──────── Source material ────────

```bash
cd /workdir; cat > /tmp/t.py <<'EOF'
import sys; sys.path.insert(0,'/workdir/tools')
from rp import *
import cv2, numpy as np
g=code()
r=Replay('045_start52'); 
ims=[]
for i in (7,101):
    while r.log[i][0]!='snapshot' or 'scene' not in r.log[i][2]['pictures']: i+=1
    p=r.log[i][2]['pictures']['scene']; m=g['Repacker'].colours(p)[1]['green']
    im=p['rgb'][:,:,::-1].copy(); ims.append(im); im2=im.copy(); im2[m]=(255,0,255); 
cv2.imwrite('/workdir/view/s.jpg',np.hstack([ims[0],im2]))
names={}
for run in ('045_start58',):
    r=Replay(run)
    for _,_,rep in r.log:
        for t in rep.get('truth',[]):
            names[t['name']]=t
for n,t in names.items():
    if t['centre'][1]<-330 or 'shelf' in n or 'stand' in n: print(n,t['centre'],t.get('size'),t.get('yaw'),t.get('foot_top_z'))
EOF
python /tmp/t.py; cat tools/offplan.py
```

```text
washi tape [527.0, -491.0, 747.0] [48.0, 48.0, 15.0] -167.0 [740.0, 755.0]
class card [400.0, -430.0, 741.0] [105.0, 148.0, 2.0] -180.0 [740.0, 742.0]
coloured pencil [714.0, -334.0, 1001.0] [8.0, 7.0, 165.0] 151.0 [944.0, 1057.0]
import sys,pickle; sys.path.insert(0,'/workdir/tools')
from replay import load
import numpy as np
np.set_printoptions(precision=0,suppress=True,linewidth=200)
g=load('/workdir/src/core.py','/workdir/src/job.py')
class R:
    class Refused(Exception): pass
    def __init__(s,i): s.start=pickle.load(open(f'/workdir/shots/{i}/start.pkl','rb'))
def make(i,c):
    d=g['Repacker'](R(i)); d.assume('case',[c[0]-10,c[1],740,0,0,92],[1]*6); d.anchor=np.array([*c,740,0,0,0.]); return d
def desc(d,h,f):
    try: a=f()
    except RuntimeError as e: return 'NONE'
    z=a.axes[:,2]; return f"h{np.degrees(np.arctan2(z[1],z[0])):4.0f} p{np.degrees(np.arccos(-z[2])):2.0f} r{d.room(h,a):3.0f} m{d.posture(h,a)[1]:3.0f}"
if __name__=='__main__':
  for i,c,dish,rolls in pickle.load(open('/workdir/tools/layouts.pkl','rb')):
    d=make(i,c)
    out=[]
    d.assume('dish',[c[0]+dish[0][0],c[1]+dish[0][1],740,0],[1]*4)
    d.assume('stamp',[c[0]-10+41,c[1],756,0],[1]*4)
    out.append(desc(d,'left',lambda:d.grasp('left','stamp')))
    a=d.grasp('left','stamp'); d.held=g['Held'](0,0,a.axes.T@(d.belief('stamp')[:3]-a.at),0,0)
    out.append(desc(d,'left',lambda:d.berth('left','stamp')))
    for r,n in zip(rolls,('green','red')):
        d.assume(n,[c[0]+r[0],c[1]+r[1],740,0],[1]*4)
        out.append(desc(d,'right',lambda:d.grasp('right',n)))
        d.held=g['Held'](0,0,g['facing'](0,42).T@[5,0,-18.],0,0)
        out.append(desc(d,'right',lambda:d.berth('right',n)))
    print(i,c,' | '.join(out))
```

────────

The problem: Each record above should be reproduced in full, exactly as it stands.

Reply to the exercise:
```bash
cd /workdir; cat > /tmp/t.py <<'EOF'
import sys; sys.path.insert(0,'/workdir/tools')
from rp import *
import cv2, numpy as np
g=code()
r=Replay('045_start52'); 
ims=[]
for i in (7,101):
    while r.log[i][0]!='snapshot' or 'scene' not in r.log[i][2]['pictures']: i+=1
    p=r.log[i][2]['pictures']['scene']; m=g['Repacker'].colours(p)[1]['green']
    im=p['rgb'][:,:,::-1].copy(); ims.append(im); im2=im.copy(); im2[m]=(255,0,255); 
cv2.imwrite('/workdir/view/s.jpg',np.hstack([ims[0],im2]))
names={}
for run in ('045_start58',):
    r=Replay(run)
    for _,_,rep in r.log:
        for t in rep.get('truth',[]):
            names[t['name']]=t
for n,t in names.items():
    if t['centre'][1]<-330 or 'shelf' in n or 'stand' in n: print(n,t['centre'],t.get('size'),t.get('yaw'),t.get('foot_top_z'))
EOF
python /tmp/t.py; cat tools/offplan.py
```

```text
washi tape [527.0, -491.0, 747.0] [48.0, 48.0, 15.0] -167.0 [740.0, 755.0]
class card [400.0, -430.0, 741.0] [105.0, 148.0, 2.0] -180.0 [740.0, 742.0]
coloured pencil [714.0, -334.0, 1001.0] [8.0, 7.0, 165.0] 151.0 [944.0, 1057.0]
import sys,pickle; sys.path.insert(0,'/workdir/tools')
from replay import load
import numpy as np
np.set_printoptions(precision=0,suppress=True,linewidth=200)
g=load('/workdir/src/core.py','/workdir/src/job.py')
class R:
    class Refused(Exception): pass
    def __init__(s,i): s.start=pickle.load(open(f'/workdir/shots/{i}/start.pkl','rb'))
def make(i,c):
    d=g['Repacker'](R(i)); d.assume('case',[c[0]-10,c[1],740,0,0,92],[1]*6); d.anchor=np.array([*c,740,0,0,0.]); return d
def desc(d,h,f):
    try: a=f()
    except RuntimeError as e: return 'NONE'
    z=a.axes[:,2]; return f"h{np.degrees(np.arctan2(z[1],z[0])):4.0f} p{np.degrees(np.arccos(-z[2])):2.0f} r{d.room(h,a):3.0f} m{d.posture(h,a)[1]:3.0f}"
if __name__=='__main__':
  for i,c,dish,rolls in pickle.load(open('/workdir/tools/layouts.pkl','rb')):
    d=make(i,c)
    out=[]
    d.assume('dish',[c[0]+dish[0][0],c[1]+dish[0][1],740,0],[1]*4)
    d.assume('stamp',[c[0]-10+41,c[1],756,0],[1]*4)
    out.append(desc(d,'left',lambda:d.grasp('left','stamp')))
    a=d.grasp('left','stamp'); d.held=g['Held'](0,0,a.axes.T@(d.belief('stamp')[:3]-a.at),0,0)
    out.append(desc(d,'left',lambda:d.berth('left','stamp')))
    for r,n in zip(rolls,('green','red')):
        d.assume(n,[c[0]+r[0],c[1]+r[1],740,0],[1]*4)
        out.append(desc(d,'right',lambda:d.grasp('right',n)))
        d.held=g['Held'](0,0,g['facing'](0,42).T@[5,0,-18.],0,0)
        out.append(desc(d,'right',lambda:d.berth('right',n)))
    print(i,c,' | '.join(out))
```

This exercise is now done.